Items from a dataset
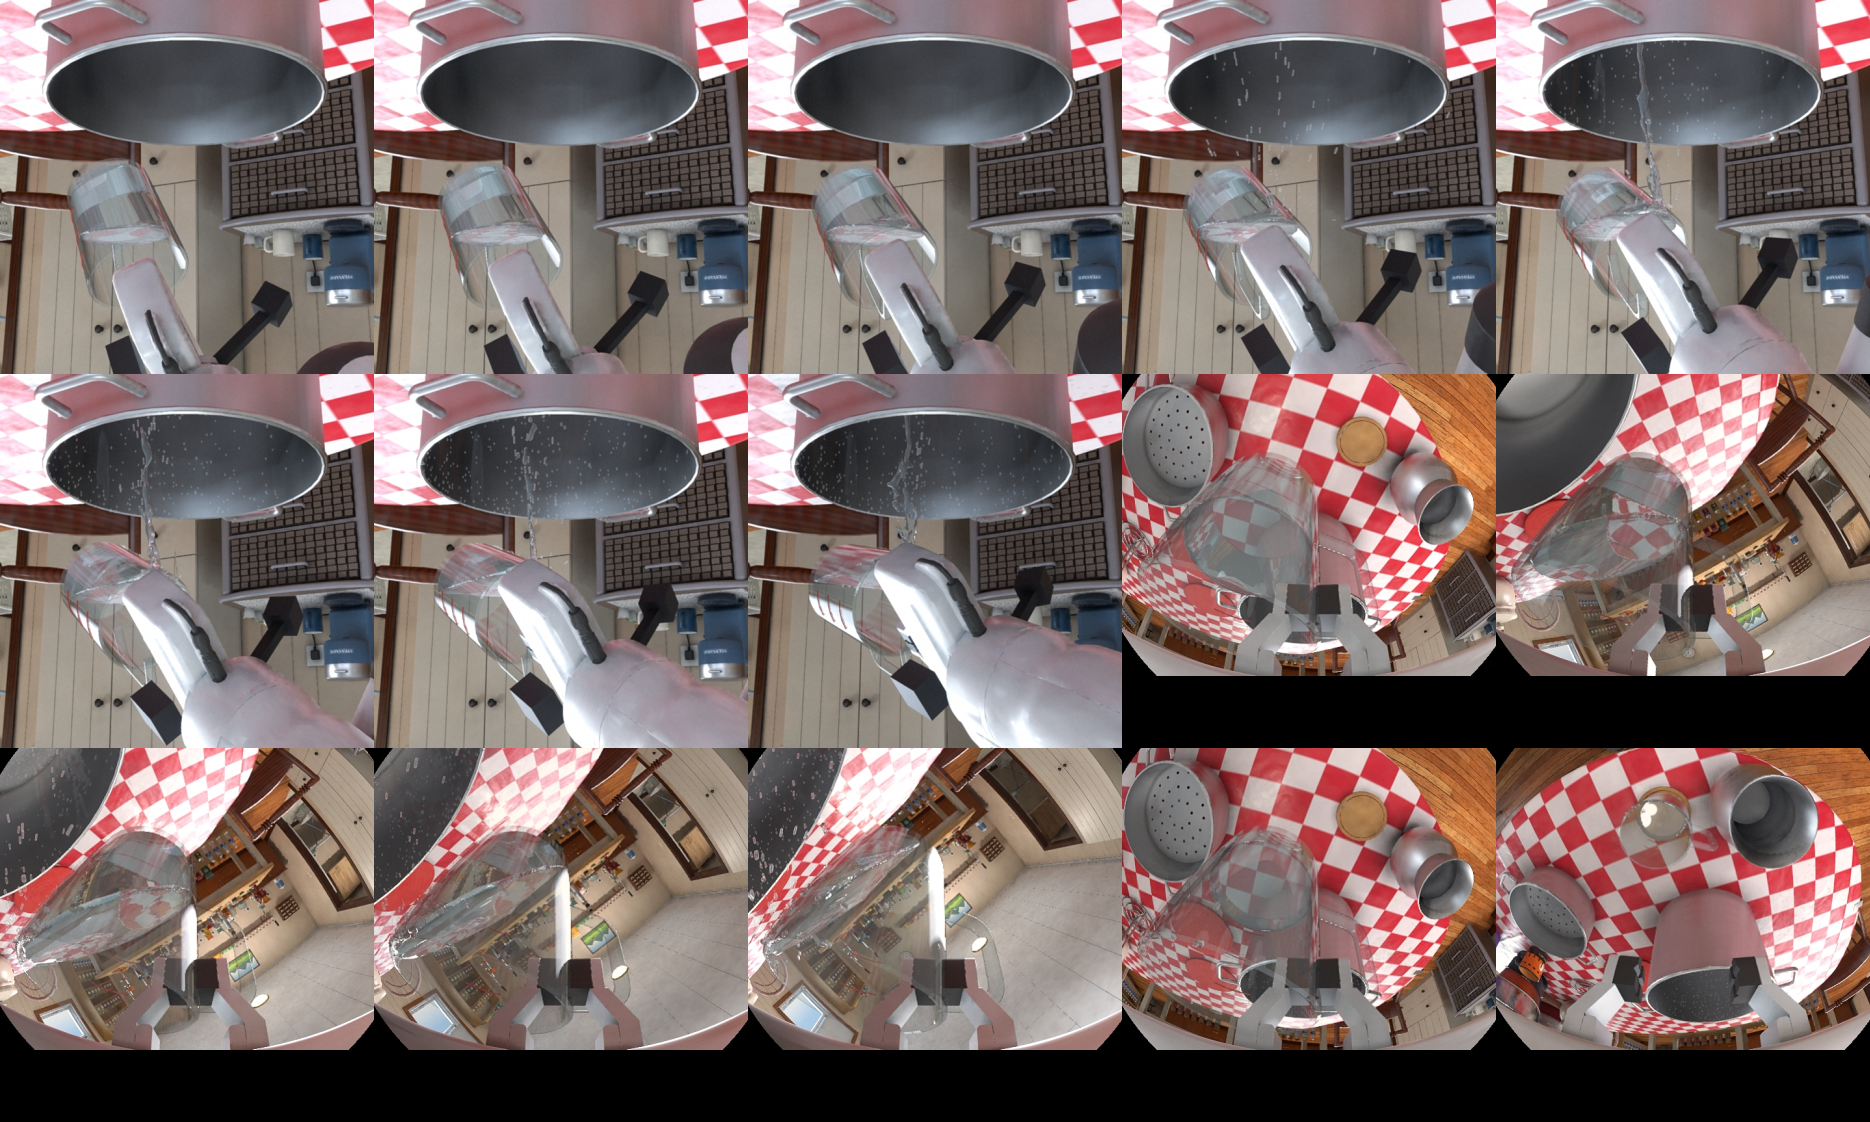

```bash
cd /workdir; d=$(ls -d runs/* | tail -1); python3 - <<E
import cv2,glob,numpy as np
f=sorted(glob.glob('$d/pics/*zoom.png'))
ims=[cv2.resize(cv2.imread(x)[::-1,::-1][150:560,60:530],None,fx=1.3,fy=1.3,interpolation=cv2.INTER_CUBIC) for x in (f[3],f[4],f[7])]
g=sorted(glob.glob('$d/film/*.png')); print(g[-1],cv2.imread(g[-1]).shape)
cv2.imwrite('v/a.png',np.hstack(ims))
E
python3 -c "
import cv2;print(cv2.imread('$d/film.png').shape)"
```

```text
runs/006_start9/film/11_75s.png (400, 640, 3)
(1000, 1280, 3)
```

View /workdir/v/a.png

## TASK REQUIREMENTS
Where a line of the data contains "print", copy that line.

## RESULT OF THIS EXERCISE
g=sorted(glob.glob('$d/film/*.png')); print(g[-1],cv2.imread(g[-1]).shape)
import cv2;print(cv2.imread('$d/film.png').shape)"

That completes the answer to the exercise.